Red Uno La Paz
- La Paz; Bolivia;
- City: La Paz
- Channels: Digital: 41; Virtual: 11.1;
- Branding: Red Uno La Paz;

Programming
- Affiliations: 11.1: Red Uno

Ownership
- Owner: Grupo Kuljis (Red Uno de Bolivia S.A.)

History
- Founded: July 1, 1985
- First air date: July 1, 1985
- Former channel number: Analog: 11 (VHF, 1985-2026);
- Former affiliations: Independent (1985-1987) Teleandina (1987-1989)

Technical information
- Licensing authority: ATT

= Red Uno La Paz =

Red Uno La Paz is the Red Uno owned-and-operated station for the city of La Paz, capital of Bolivia. The station operates on VHF channel 11 (digital channel 42, PSIP 11.1) and is an affiliate of Red Uno de Bolivia.

==History==
On December 12, 1984, Dirección General de Telecomunicaciones issued Administrative Resolution Nº. 64/84 to Hugo Roncal Antezana to install Teleandina, a VHF commercial television station on channel 11, in provisional status. This depended on technical requirements and a report set by the regulator, which was not achieved due to the fact that its facilities were not finished yet, following the elapsing of a 90-day period. Its provisional license was expanded on April 16, 1985 by means of Administrative Resolution Nº. 29/85, which was subsequently annulled.
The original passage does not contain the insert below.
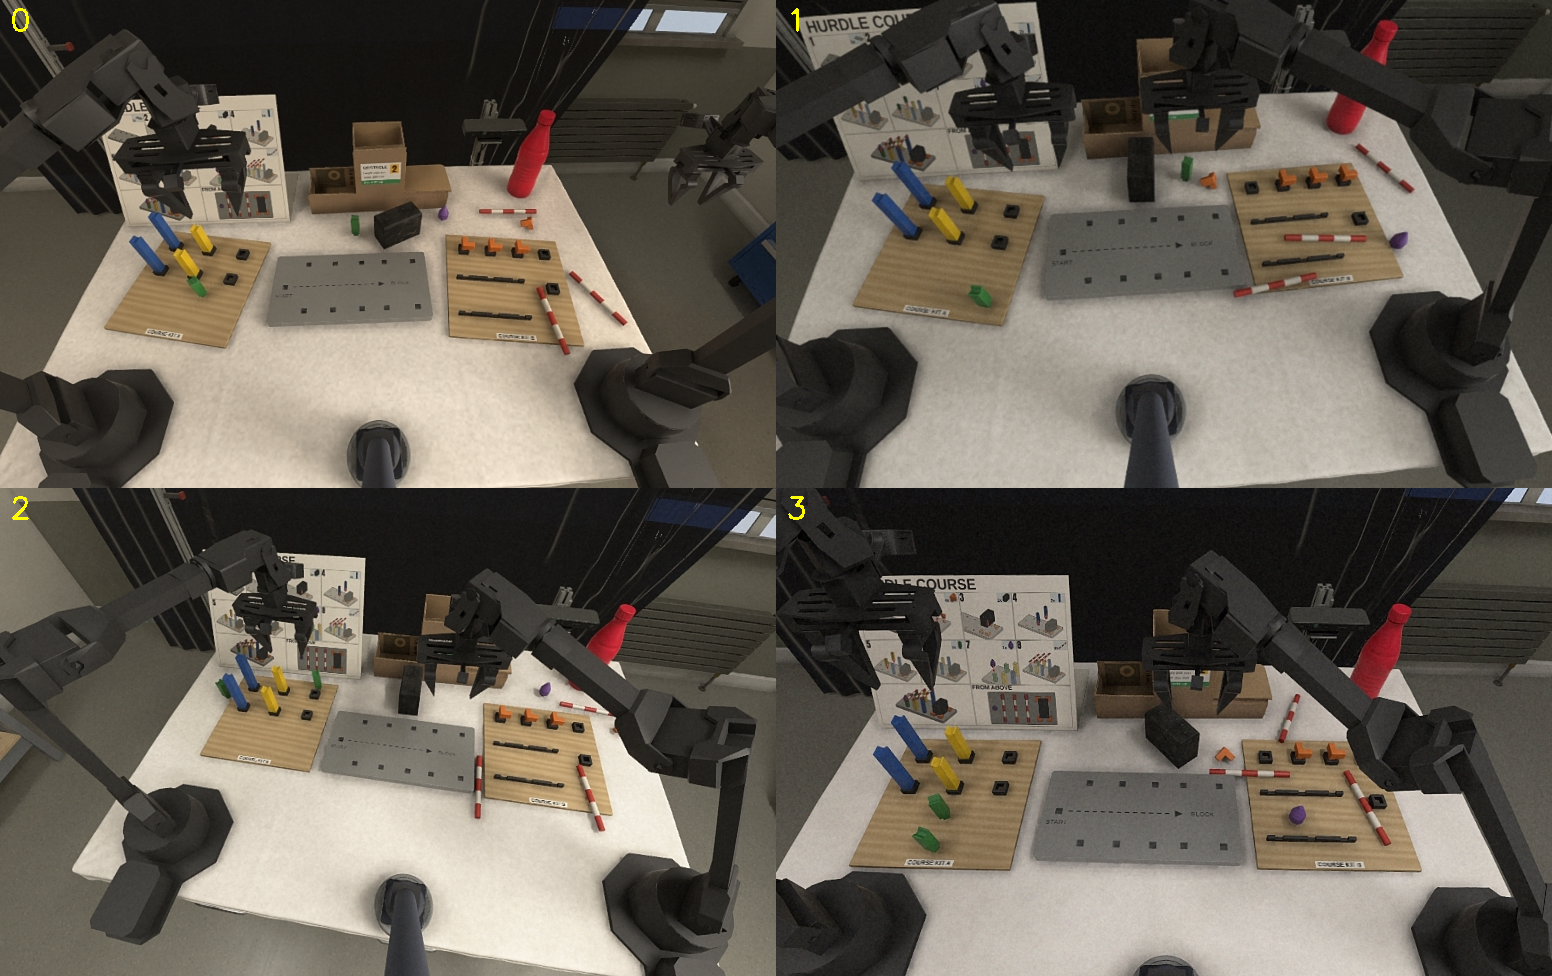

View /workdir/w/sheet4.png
The station started broadcasting as an independent station, Teleandina, on July 1, 1985, with broadcasts from Monday to Friday at 6:00 p.m. and on weekends at 5:00 pm., being owned by brothers Mario and Hugo Roncal. "Regular definitive" broadcasts did not start until August 5, 1985 with the passing of Ministerial Resolution Nº. 4496 from the Minister of Transports and Communications. At the time the channel broadcast pirated content from other countries, a recurrent practice in early private television stations. Back then, filmmaker Hugo Roncal was the channel's general manager. In 1987 the transmitting antenna changed and Teveandina expanded its broadcast schedules starting at 11:00 a.m. from Monday to Friday and at 6:00 a.m. on Sundays. Teleandina's studio was located in the center of the city and they moved to Miraflores first and to Sopocachi at the end of the 1980s, thus broadcasting regularly since November 24, 1988, months after the station was legalized, on May 6.

Before adopting the Red Uno branding, Teleandina broadcast on channel 11 in Oruro, 13 in Santa Cruz, 6 (later 9) in Cochabamba (channel 2 CCA Corazón de América is relayed some programs of its programs), 11 in La Paz and had repeater stations throughout the country. In November 2010, it announced the digitalization of its technical head-end.

On February 21, 2022, Red Uno La Paz inaugurated its studios in the adjacent city of El Alto.